Czy powinienem obawiać się mediacji ?
Kiedy mój klient dowiaduje się, że istnienie inna możliwość rozwiązania sporu z kontrahentem, partnerem, wspólnikiem, małżonkiem, etc., to często pyta, czy jeśli zdecyduje się zaproponować mediacje, to może to oznaczać, że jego sprawa jest słaba i brak mu argumentów, żeby wygrać. Oczywiście, że nie. Różnica pomiędzy postępowaniem mediacyjnym a postępowaniem sadowym polega jednak na tym, że mediacja nie kończy się na przedstawieniu materiału dowodowego osobie trzeciej (sędziemu, arbitrom), która po zamknięciu rozprawy sama zdecyduje, kto jej zdaniem ma racje i zrobi to niejako za strony. W mediacji natomiast obie strony wygrywają, zgodnie z zasadą, że rozmowa i uzgodnienia mają prowadzić do zaspokojenia potrzeb i interesów obu stron w tym samym momencie. I to nie musi być ‘zgniły’ kompromis polegający na tym, że każdy z czegoś rezygnuje i strony spotykają się z „po środku”. Wręcz przeciwnie. Mediacje są postępowaniem tak elastycznym, że zaspokojenie interesów obu stron może polegać na wspólnym znalezieniu dodatkowych niestandardowych rozwiązań, np. strony zawrą nowy kontakt, który przyniesie im zyski, zatem teraz mogą rozliczyć się inaczej niż wynikało to z umowy i zupełnie inaczej niż orzekłby sędzia. Poprzez rozmowę w obecności mediatora każda ze stron poszukuje i nazywa najpierw swoje interesy i potrzeby, często znajdując takie, których w postępowaniu sądowych nie mogłaby w ogóle brać pod uwagę a potem wspólnie z druga strona pracuje nad sposobem zaspokojenia tych potrzeb. Tym samym powiększa możliwości i opcje porozumienia, które są dla niej równie satysfakcjonujące, co zasądzenie określonej w pozwie kwoty od przeciwnika, przy czym mediacje są całkowicie dobrowolne, to znaczy, że strona, która nie widzi szansy na porozumienie, może z niej zrezygnować w każdym momencie, bez żadnych ujemnych skutków i wrócić na tradycyjną ścieżkę polskiego rozstrzygania spraw przez sądy, czyli kilka lat (rezygnacja może być podjęta jednocześnie przez obie strony).
Mediacje – Jakie sprawy/konflikty nadają się do mediacji ?

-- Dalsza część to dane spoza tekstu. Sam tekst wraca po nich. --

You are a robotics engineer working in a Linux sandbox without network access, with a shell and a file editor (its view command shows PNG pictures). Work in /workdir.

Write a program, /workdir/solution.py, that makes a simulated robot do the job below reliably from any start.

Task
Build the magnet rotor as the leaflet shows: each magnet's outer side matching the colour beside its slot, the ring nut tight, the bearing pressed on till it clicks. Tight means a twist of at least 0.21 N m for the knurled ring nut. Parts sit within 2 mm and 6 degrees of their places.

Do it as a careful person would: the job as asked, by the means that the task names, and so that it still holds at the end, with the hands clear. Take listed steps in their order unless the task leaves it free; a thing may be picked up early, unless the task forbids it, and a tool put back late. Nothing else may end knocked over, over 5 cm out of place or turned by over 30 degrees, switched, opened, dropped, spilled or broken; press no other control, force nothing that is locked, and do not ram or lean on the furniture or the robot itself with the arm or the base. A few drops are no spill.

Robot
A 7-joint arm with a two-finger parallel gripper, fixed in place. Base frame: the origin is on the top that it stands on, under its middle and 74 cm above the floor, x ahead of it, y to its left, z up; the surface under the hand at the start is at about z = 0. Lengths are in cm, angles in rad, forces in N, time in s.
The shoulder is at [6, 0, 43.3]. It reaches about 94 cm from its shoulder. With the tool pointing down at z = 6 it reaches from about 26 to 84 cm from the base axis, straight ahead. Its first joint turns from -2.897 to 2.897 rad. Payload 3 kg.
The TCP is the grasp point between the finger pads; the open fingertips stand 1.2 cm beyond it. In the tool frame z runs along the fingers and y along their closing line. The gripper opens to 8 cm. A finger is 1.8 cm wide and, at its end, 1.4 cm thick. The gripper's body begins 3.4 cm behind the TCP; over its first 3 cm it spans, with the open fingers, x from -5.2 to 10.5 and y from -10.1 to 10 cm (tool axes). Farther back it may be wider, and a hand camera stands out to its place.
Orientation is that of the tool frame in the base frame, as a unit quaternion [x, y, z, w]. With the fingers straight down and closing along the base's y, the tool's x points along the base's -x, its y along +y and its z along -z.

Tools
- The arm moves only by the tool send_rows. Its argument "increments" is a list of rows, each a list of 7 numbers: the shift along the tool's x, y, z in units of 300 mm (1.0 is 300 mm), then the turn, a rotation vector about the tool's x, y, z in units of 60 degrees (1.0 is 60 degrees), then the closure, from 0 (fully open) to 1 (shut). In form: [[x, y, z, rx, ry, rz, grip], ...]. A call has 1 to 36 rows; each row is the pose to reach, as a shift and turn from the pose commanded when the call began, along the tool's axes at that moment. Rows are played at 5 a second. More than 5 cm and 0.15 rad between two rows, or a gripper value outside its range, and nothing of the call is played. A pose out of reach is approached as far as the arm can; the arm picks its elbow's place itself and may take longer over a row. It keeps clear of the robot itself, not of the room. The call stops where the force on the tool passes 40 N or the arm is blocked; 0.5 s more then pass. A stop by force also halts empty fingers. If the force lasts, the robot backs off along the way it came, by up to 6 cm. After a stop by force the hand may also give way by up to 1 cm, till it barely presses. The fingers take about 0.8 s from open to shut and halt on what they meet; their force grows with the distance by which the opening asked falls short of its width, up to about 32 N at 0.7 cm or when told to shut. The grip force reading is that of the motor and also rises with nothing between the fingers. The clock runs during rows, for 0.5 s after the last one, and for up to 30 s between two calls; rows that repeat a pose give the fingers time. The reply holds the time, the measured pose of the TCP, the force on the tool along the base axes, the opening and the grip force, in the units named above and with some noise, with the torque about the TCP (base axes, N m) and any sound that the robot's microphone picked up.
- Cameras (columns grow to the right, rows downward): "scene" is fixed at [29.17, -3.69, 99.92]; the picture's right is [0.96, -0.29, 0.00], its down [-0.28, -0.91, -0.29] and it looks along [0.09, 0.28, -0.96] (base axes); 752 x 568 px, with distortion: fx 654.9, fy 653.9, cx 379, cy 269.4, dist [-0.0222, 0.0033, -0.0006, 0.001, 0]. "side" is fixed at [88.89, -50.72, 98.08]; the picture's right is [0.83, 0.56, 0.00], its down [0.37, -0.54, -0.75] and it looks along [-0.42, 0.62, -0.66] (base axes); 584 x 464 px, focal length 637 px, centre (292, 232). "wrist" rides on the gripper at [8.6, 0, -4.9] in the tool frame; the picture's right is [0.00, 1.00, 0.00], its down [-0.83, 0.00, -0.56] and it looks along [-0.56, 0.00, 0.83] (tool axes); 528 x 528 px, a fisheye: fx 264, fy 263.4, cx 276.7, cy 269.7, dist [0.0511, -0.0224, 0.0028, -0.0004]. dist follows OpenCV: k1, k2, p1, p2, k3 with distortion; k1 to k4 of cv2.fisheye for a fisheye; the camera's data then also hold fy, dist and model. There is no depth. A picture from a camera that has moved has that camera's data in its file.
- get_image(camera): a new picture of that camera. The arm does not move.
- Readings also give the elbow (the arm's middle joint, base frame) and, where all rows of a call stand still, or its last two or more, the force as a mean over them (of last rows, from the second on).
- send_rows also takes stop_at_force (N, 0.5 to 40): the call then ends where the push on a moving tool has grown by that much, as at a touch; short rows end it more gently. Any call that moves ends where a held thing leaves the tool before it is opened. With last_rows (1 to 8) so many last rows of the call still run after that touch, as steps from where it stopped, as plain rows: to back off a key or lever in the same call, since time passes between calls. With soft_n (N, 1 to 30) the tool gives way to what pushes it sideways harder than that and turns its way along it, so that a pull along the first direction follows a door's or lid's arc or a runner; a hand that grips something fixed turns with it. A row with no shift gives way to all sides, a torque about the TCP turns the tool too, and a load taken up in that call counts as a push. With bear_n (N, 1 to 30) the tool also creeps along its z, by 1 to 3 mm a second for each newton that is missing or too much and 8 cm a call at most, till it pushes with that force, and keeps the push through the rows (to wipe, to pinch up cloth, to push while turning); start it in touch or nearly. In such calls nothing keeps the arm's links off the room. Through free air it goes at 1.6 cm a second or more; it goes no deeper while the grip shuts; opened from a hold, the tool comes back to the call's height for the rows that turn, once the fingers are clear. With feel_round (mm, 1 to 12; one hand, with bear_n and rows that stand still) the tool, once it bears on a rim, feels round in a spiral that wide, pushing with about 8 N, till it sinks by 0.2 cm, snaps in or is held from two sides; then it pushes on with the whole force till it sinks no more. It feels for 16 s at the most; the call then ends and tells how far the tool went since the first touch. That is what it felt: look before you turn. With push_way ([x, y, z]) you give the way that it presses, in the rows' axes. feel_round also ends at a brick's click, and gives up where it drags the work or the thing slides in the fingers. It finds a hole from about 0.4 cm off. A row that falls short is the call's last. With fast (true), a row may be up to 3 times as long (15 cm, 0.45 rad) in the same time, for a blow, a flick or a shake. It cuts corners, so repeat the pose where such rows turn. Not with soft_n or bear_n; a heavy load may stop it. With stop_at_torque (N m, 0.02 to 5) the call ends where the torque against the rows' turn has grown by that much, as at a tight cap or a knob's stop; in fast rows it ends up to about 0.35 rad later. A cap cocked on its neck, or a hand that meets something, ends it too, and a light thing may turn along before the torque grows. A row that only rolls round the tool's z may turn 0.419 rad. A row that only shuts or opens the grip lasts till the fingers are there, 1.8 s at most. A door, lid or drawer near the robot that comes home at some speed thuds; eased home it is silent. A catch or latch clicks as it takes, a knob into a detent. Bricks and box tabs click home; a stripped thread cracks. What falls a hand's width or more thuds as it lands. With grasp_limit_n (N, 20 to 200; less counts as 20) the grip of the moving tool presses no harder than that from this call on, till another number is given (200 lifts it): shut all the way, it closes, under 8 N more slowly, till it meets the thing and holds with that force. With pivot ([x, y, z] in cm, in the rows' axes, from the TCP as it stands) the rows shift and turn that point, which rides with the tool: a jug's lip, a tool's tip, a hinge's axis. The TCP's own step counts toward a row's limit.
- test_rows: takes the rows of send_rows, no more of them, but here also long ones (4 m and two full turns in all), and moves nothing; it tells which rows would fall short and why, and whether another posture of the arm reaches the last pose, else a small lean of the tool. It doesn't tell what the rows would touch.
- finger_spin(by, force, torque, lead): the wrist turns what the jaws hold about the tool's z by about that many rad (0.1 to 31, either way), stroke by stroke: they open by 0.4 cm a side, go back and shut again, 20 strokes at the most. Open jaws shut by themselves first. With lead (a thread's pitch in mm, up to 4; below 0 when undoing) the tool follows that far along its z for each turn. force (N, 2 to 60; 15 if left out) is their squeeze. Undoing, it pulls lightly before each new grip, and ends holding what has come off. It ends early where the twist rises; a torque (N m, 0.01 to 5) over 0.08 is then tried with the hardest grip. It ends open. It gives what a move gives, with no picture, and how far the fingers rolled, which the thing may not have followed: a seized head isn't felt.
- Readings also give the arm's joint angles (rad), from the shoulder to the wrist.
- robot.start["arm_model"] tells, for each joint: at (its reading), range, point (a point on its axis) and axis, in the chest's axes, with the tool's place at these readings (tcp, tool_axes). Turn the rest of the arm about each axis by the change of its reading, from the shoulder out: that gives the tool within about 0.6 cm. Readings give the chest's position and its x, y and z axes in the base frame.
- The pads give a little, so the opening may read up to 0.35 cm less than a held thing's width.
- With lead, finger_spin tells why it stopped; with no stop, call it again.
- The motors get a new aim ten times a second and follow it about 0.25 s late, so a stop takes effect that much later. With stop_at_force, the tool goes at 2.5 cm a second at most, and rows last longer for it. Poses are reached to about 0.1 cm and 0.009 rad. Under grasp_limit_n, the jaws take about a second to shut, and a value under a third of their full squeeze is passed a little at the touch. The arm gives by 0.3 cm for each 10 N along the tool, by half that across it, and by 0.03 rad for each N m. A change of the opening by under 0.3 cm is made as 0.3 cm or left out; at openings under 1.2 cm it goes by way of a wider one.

Do mediacji nadają się praktycznie wszystkie sprawy, w tym transgraniczne, w których strony chcą rozmawiać (oczywiście, jeśli przepis prawa nie wyklucza zawarcia ugody, jak np. sprawy z ZUS albo ustalenie ojcostwa). Wielkość sprawy, czyli wysokość kwoty dochodzonej w sądzie, nie jest nigdy wyznacznikiem, czy dana sprawa nadaje się do mediacji czy nie (no chyba, że koszt mediacji przekracza wartość sporu). Wtedy raczej należałoby odradzić mediację, chyba że między stronami dialog na neutralnym gruncie jest potrzebny do rozwiązania jeszcze innych spraw. Mediuje się także w sprawach, w których nie można podać wartości przedmiotu sporu: w sprawach o zniesławienie, naruszenie dobrego imienia czy sprostowanie świadectwa pracy.
Zapraszamy do kontaktu z nasza Fundacja ProMediation&ProWellness Foundation gdzie prowadzimy dla Państwa mediacje cywilne, rodzinne, gospodarcze, pracownicze, karne, administracyjne, community medaition.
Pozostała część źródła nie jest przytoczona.